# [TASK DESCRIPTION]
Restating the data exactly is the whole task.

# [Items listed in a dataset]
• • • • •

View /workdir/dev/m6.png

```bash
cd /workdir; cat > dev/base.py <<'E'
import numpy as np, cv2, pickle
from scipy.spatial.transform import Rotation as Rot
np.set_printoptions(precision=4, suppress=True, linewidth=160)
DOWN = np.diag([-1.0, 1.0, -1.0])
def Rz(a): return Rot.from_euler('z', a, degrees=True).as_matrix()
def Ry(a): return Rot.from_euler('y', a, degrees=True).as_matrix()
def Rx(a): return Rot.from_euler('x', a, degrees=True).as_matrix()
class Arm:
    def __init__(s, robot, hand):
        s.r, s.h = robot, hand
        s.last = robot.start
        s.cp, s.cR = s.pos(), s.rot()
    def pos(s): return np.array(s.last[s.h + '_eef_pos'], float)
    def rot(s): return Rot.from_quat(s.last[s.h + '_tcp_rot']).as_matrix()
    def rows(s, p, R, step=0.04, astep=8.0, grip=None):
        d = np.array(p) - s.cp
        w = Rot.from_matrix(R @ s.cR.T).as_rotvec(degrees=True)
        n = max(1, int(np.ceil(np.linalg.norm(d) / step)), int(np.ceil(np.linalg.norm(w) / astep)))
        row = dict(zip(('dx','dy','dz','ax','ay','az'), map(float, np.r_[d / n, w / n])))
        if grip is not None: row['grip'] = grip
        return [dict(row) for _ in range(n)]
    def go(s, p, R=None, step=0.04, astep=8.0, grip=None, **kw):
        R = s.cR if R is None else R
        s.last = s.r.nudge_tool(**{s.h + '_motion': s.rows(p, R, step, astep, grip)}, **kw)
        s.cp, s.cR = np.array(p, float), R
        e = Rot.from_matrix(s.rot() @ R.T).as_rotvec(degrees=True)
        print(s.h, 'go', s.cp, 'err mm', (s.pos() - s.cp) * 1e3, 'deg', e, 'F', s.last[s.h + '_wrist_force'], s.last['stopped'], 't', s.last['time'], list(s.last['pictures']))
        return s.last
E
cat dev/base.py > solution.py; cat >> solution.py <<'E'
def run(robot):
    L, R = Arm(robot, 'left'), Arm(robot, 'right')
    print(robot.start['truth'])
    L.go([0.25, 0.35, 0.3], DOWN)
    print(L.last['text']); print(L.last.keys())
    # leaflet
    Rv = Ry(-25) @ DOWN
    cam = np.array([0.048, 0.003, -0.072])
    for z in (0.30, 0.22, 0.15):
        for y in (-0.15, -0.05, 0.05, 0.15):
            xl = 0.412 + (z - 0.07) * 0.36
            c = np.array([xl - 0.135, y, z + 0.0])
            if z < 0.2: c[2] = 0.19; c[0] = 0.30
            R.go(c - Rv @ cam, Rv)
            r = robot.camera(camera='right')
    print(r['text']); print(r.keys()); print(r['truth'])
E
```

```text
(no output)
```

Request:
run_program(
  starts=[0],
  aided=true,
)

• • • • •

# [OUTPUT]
View /workdir/dev/m6.png

```bash
cd /workdir; cat > dev/base.py <<'E'
import numpy as np, cv2, pickle
from scipy.spatial.transform import Rotation as Rot
np.set_printoptions(precision=4, suppress=True, linewidth=160)
DOWN = np.diag([-1.0, 1.0, -1.0])
def Rz(a): return Rot.from_euler('z', a, degrees=True).as_matrix()
def Ry(a): return Rot.from_euler('y', a, degrees=True).as_matrix()
def Rx(a): return Rot.from_euler('x', a, degrees=True).as_matrix()
class Arm:
    def __init__(s, robot, hand):
        s.r, s.h = robot, hand
        s.last = robot.start
        s.cp, s.cR = s.pos(), s.rot()
    def pos(s): return np.array(s.last[s.h + '_eef_pos'], float)
    def rot(s): return Rot.from_quat(s.last[s.h + '_tcp_rot']).as_matrix()
    def rows(s, p, R, step=0.04, astep=8.0, grip=None):
        d = np.array(p) - s.cp
        w = Rot.from_matrix(R @ s.cR.T).as_rotvec(degrees=True)
        n = max(1, int(np.ceil(np.linalg.norm(d) / step)), int(np.ceil(np.linalg.norm(w) / astep)))
        row = dict(zip(('dx','dy','dz','ax','ay','az'), map(float, np.r_[d / n, w / n])))
        if grip is not None: row['grip'] = grip
        return [dict(row) for _ in range(n)]
    def go(s, p, R=None, step=0.04, astep=8.0, grip=None, **kw):
        R = s.cR if R is None else R
        s.last = s.r.nudge_tool(**{s.h + '_motion': s.rows(p, R, step, astep, grip)}, **kw)
        s.cp, s.cR = np.array(p, float), R
        e = Rot.from_matrix(s.rot() @ R.T).as_rotvec(degrees=True)
        print(s.h, 'go', s.cp, 'err mm', (s.pos() - s.cp) * 1e3, 'deg', e, 'F', s.last[s.h + '_wrist_force'], s.last['stopped'], 't', s.last['time'], list(s.last['pictures']))
        return s.last
E
cat dev/base.py > solution.py; cat >> solution.py <<'E'
def run(robot):
    L, R = Arm(robot, 'left'), Arm(robot, 'right')
    print(robot.start['truth'])
    L.go([0.25, 0.35, 0.3], DOWN)
    print(L.last['text']); print(L.last.keys())
    # leaflet
    Rv = Ry(-25) @ DOWN
    cam = np.array([0.048, 0.003, -0.072])
    for z in (0.30, 0.22, 0.15):
        for y in (-0.15, -0.05, 0.05, 0.15):
            xl = 0.412 + (z - 0.07) * 0.36
            c = np.array([xl - 0.135, y, z + 0.0])
            if z < 0.2: c[2] = 0.19; c[0] = 0.30
            R.go(c - Rv @ cam, Rv)
            r = robot.camera(camera='right')
    print(r['text']); print(r.keys()); print(r['truth'])
E
```

```text
(no output)
```

Request:
run_program(
  starts=[0],
  aided=true,
)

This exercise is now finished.